Deborah Mattinson's book describes New Labour's love affair with qual and how familiar techniques can be used in politics

Once upon a time, there was a humble little research methodology called the group discussion. It was flexible, versatile and extremely productive. qualitative researchers up and down the land used it for projects of all shapes and sizes.

Then, almost overnight, it turned into the high profile "focus group". The media took an instant dislike to it, dismissing it as nothing more than a bunch of opinionated Watford housewives. But politicians fell in love with it… and especially those behind the creation of New Labour.
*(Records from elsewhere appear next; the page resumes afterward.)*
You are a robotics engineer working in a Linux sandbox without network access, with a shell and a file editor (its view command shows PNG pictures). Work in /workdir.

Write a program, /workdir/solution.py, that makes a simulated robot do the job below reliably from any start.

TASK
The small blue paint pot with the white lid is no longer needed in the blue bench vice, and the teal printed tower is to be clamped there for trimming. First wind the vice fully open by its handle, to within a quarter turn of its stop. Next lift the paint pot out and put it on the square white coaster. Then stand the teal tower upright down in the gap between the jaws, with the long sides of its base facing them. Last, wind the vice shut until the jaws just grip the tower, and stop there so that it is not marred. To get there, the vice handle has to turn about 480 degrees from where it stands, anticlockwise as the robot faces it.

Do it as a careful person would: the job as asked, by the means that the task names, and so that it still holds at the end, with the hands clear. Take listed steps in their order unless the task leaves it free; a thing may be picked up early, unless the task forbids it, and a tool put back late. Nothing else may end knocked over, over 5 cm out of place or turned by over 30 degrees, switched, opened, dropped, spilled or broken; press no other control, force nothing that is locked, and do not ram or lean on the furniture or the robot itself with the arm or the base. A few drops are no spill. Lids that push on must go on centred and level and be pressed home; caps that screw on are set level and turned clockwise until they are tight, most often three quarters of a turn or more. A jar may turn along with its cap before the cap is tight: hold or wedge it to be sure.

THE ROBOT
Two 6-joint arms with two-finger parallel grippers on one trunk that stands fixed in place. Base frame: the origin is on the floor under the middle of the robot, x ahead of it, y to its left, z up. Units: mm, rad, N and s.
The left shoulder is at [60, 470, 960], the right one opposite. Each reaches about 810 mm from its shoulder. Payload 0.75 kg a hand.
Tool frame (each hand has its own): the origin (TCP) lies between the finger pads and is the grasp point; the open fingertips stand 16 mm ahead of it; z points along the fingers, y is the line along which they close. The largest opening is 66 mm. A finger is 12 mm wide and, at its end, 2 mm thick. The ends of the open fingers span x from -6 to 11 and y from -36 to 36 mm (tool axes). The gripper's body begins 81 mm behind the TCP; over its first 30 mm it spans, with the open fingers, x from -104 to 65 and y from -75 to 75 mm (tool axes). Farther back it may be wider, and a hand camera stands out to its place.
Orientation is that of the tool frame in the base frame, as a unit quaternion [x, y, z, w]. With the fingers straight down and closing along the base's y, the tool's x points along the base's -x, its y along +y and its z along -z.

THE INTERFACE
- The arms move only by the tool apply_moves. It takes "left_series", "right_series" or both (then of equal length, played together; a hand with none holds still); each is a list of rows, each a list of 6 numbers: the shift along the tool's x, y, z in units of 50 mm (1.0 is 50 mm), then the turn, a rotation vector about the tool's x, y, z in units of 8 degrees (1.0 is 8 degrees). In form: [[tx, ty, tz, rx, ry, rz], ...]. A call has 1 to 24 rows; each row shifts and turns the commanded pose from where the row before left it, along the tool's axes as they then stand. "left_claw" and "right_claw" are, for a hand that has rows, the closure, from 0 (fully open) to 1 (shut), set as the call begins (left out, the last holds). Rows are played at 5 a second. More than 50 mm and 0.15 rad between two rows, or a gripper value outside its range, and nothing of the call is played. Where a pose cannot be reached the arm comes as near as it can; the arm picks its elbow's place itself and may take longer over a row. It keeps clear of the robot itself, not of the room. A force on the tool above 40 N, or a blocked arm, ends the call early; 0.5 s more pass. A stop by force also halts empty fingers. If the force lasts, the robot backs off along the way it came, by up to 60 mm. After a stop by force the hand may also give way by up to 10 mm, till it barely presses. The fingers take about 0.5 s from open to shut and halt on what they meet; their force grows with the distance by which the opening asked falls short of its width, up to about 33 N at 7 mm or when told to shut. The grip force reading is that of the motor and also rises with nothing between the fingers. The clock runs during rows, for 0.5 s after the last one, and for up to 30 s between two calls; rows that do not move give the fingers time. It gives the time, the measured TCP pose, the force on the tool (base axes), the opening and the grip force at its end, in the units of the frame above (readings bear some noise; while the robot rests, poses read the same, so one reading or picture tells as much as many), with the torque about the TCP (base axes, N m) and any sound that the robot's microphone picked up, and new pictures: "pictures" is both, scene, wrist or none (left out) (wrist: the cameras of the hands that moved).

Deborah Mattinson's book, Talking to a Brick Wall, covers her journey from local party volunteer to member of Labour's Shadow Communications Agency, research advisor to the new government, and finally advisor to Gordon Brown and his team.

She (and other research and advertising experts) used well established methods from the commercial world to help make Labour appealing to the voter, resulting in its 1997 landslide victory — providing strategy and communication advice in the early years of government. Later, she used focus groups to explore voter perceptions of Gordon Brown in order to help with his transition to Prime Minister.

As the title of the book suggests, however, New Labour gradually stopped listening to her feedback and recommendations as public criticism increased.

Mattinson's real interest is in how this has led to a situation where voters no longer trust politicians, and what can be done about it. For researchers, though, her book is a fascinating insight into how familiar qual techniques can be used on political parties and politicians, just like chocolate bars and washing up liquid.

Early on, she used pen portraits and scrap art to explore political stereotypes. Personification exercises revealed that Labour was seen as an "old man in a cloth cap holding a placard in front of a factory".

To provide feedback on why Labour needed to change its priorities and language, her respondents drew pictures, did word sorts, and described the party leaders as animals, drinks and cars (by the time of the Iraq war, Tony Blair was a weasel or rat).

When she started, she met with resistance from old Labour stalwarts who rejected the idea that qualitative research could provide valid learning and direction. Mattinson makes a strong defence of the focus group approach, concluding that (as we all know) “this insight cannot be gained in any other way”.

Whatever your politics, Talking to a Brick Wall is an entertaining and revealing read. It will confirm your suspicions about the stresses of political life, and definitely confirm your belief in the versatility and effectiveness of qualitative research!